Raise your hand if you’ve ever been judged. Raise your hand if you’ve ever judged someone else (out loud or even in your head). My hand is staying raised for both of those, sis believe me, I’m no saint. But it all begs the question – when did we get here?
This place of seeing one another only at face value.
When did it become OK to place someone under a microscope only to analyze and critique their every move? From the way they hold their baby, what bottles they use, the way they dress, where they work or don’t work, the kind of car they drive and the way they wear their top knot.

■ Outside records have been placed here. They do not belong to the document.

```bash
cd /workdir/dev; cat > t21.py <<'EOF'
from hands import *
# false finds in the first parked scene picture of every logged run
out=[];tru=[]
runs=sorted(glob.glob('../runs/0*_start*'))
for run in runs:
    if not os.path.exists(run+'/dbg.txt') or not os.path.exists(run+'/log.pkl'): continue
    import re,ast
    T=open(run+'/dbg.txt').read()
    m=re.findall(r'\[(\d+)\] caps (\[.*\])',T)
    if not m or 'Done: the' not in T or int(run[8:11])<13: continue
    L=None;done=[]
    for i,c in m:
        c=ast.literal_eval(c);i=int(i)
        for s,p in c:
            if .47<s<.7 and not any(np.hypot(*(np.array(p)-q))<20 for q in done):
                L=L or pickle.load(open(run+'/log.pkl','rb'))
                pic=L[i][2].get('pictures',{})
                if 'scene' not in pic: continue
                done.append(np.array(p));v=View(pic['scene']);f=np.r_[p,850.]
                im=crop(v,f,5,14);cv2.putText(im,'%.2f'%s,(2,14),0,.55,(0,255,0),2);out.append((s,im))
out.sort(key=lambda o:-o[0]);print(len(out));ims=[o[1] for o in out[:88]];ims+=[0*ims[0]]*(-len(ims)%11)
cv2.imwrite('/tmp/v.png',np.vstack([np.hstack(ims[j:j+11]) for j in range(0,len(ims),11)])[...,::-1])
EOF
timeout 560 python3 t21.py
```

We toss opinions over the fence without warrant or ask. We chip away at one another little by little and defend ourselves by saying, “everyone is entitled to their opinion.”
Sis, NO. We are better than this. This isn’t high school anymore. This is real life. And in real life?
Motherhood is hard, I think we all can agree on that. It’s hard enough without the thoughts and opinions of others thrown at you from 150 different directions. We’re all our own worst critic. So worrying about what your neighbor thinks or what the woman sitting across from you in the PTA meeting thinks only magnifies that heaviness and that weight by 100.
Motherhood is supposed to be a sisterhood. A place of camaraderie A place of I’ve got your back, you’ve got mine. But more often than not, it feels more like cold shoulders and judgement. Isolation and loneliness. More like I’m doing it better, look at me.
They say, “walk a mile in her shoes” but sis we don’t even take five steps. We don’t even attempt to lace up the shoes or even try them on before we are 10 miles down the road creating assumptions and judgments about someone we don’t even know.
And why? For what? To make ourselves feel better? Right. Because we’re just so good at this mom thing that everyone should take notes of how we cruise through life. HA!
Stop staring down at your own naval and look up.
I’ve been on both sides of the fence sis, neither of which leave me feeling good let me tell you. My fence may look white, but it’s not cleaner than yours. If I’m being honest it’s probably more of a dingy beige with stains and maybe even some bird crap. Why? Because I’m not better. I’m not worse either – I’m just human and so is the woman sitting across from you. Remember that.
So today I’m raising my hand, not just in honesty, but in solidarity. A truce. I don’t care how you parent, what you feed your kiddos or how you dress. You are my sister. I see you and more importantly, “how are you REALLY doing?”
Is your house a mess? I’ve got you. Haven’t showered in four days? I’m coming over. Baby won’t stop crying in Target? I’ll be that weird lady who entertains your baby while you get the essentials – no judgments.
Why? Because we’re all in this together.